Democratic presidential hopeful Jesse Jackson with his wife, Jacqueline, in Chicago - Wednesday 10 March 1988
Democratic presidential hopeful Jesse Jackson with his wife, Jacqueline, in Chicago - Wednesday 10 March 1988 AP Photo

Born on 8 October 1941 in Greenville, South Carolina, Jackson rose to prominence in the 1960s as a leader in Martin Luther King's Southern Christian Leadership Conference.

By 1965, he joined the voting rights march King led from Selma to Montgomery, Alabama. King dispatched him to Chicago to launch Operation Breadbasket, a Southern Christian Leadership Conference effort to pressure companies to hire Black workers.

Jackson was with King on 4 April 1968, when the civil rights leader was slain at the Lorraine Motel in Memphis, Tennessee. Jackson’s account of the assassination was that King died in his arms.

He launched two social justice and activism organisations: Operation PUSH (originally named People United to Save Humanity) in 1971, and the National Rainbow Coalition years later. He advocated, in the US and abroad, for the poor and underrepresented on issues from voting rights and job opportunities to education and health care.

He scored diplomatic victories with world leaders, and through his Rainbow/PUSH Coalition, he channeled cries for Black pride and self-determination into corporate boardrooms, pressuring executives to make America a more open and equitable society.

Jesse Jackson on the third day of the Democratic National Convention in Philadelphia - 27 July 2016
Jesse Jackson on the third day of the Democratic National Convention in Philadelphia - 27 July 2016 AP Photo

When he declared, “I am Somebody,” in a poem he often repeated, he sought to reach people of all colours.
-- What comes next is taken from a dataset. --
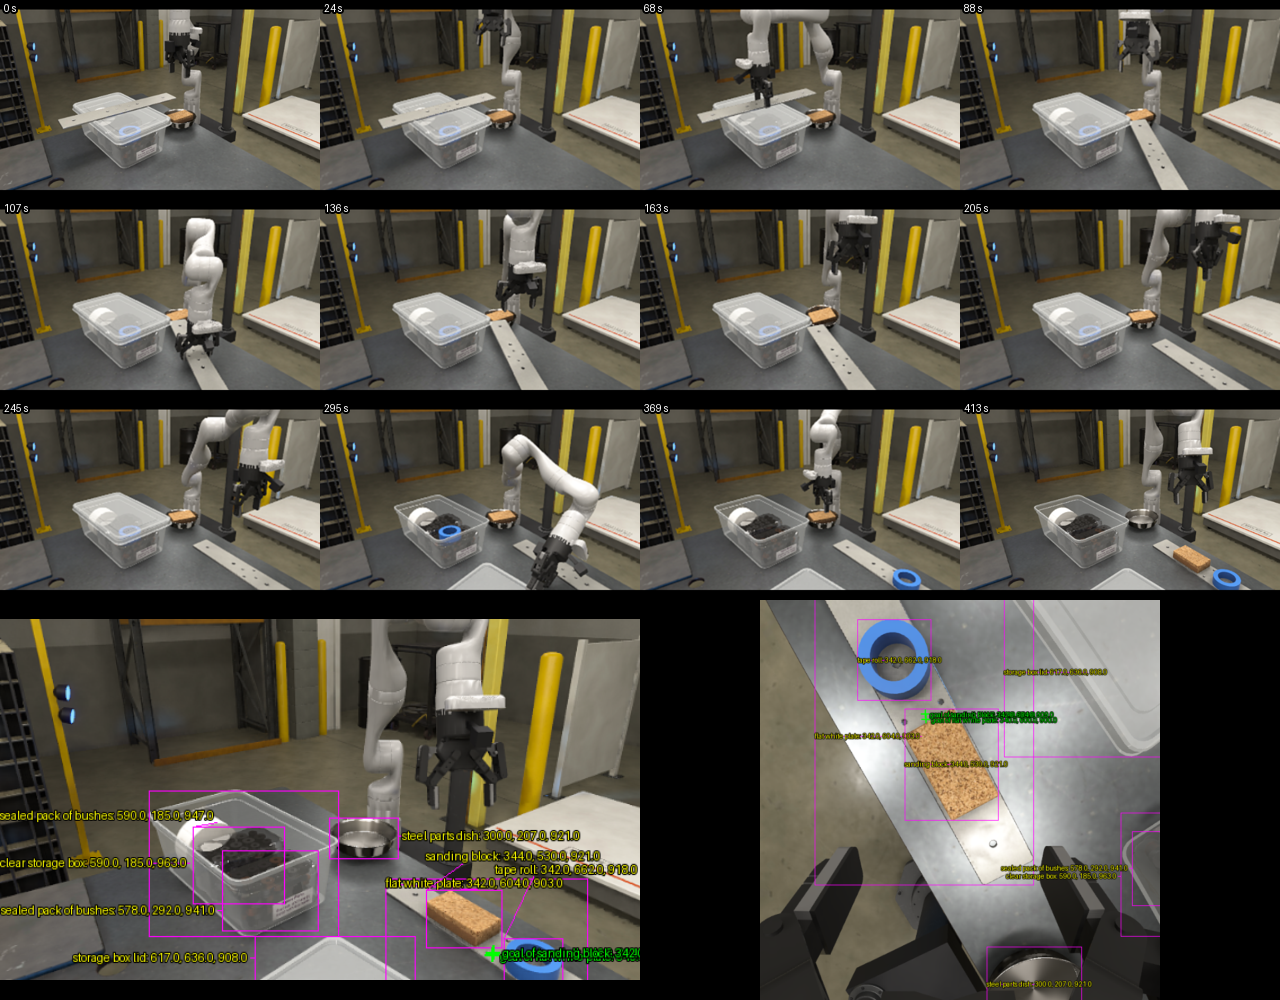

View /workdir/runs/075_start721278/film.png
“I may be poor, but I am Somebody; I may be young; but I am Somebody; I may be on welfare, but I am Somebody,” Jackson intoned. It was a message he took literally and personally, having risen from obscurity in the segregated South to become America’s best-known civil rights activist since King.

Despite health challenges in his final years, Jackson continued protesting against racial injustice into the era of Black Lives Matter.

“Even if we win,” he told marchers in Minneapolis before the officer whose knee kept George Floyd from breathing was convicted of murder, “it’s relief, not victory. They’re still killing our people. Stop the violence, save the children. Keep hope alive.”

Donald Trump has responded to the protest - the largest civil unrest movement in the US since the 1960s - by threatening to send in the military. Jackson warned that this would only lead to "a massive fight back".

"We'll have to go to jail, we will resist," he told Euronews at the time. "Our democracy cannot give way to a police state."

In 2024, he appeared at the Democratic National Convention in Chicago and at a City Council meeting to show support for a resolution backing a ceasefire in the Israel-Hamas war.

Reverend Jackson is survived by his wife, Jacqueline, their children - Santita, Jesse Jr., Jonathan, Yusef, Jacqueline, daughter Ashley Jackson, and grandchildren.